Saindo da esfera do consumo, podemos considerar, sempre de modo sintético, uma outra esfera estratégica em toda sociedade, para postular, aqui, a sociedade brasileira como um aterrorizante Museu Vivo da Escravidão, que é, obviamente, a esfera da representação pública, onde tudo, absolutamente tudo, é expressão de poder legitimado pela sociedade, onde só é quem realmente pode ser.
Em pleno – e aclamado e exibido e festejado - Estado de Direito Democrático, temos um número mínimo, insignificante, de negros – digo: negros mesmo, socialmente, politicamente, negros, não oportunistas, brancos que se se dizem negros quando lhes convêm – nos espaços de poder público, no Executivo, no Legislativo, no Judiciário e, também, nesse chamado quarto poder, que são os meios de comunicação hegemônicos. Basta este dado objetivo: temos um negro no Senado e um negro no Supremo Tribunal Federal.
Como entender este fato para além de Gilberto Freyre e dos apologistas da “democracia racial”? Como não compreender este fato senão da perspectiva de um controle da sociedade, nos termos consagrados pelas análises foucaultianas, bem como um controle do imaginário dessa sociedade, nos termos do crítico Luiz Costa Lima? Trata-se de um controle genérico e específico, do todo e de certas partes do social, que remonta claramente ao tempo da escravidão legal.
Trata-se de uma sociedade onde, para lembrar a indiana Gayatry Spivak de Pode o subalterno falar? (Editora UFMG), os subalternos, os negros, não podem, nunca puderam, falar. Podem trabalhar, podem fazer todo tipo de serviço braçal, especialmente os serviços mais sujos, podem suar a camisa. Não é esta, afinal, a grande imagem, a mais autêntica, que temos do Brasil? Negros e negras suando a camisa, carregando o país nas costas.
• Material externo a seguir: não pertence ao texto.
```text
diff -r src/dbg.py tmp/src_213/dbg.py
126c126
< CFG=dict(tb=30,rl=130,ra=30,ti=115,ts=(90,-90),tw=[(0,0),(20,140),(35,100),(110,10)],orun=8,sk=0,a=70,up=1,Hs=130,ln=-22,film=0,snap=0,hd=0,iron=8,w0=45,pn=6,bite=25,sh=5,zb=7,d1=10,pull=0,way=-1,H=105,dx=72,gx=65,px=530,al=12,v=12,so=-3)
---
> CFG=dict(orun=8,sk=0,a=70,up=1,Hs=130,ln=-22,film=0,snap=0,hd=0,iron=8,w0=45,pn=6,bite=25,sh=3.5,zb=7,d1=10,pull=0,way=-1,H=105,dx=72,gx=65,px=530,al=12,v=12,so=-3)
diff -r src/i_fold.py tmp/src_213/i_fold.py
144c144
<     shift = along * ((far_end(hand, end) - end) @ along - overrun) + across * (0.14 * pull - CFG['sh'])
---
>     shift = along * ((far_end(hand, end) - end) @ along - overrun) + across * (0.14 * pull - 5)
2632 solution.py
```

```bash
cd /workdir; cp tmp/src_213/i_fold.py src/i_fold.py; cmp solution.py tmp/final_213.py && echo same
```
Agora, na Era Lula-Dilma, é verdade que os negros em geral podem consumir mais produtos básicos, mas falar, decidir, sabemos que não – ainda não.
Negros trabalhando no pesado, nos campos e nas cidades, correndo atrás de bola, sambando nos morros desurbanizados, correndo de polícia, lavando pratos nas novelas da Globo (porque a arte, dizem os realistas mais estúpidos, imita a vida, não é?), negros sangrando atrás das grades, negros alcoolizados, drogados por toda parte, crianças, idosos e mulheres negras violentados historicamente e atirados à própria sorte – imagens do Museu Vivo da Escravidão que o Brasil preserva cinicamente e que suas autoridades precisam reconhecer e instituir nos termos da lei.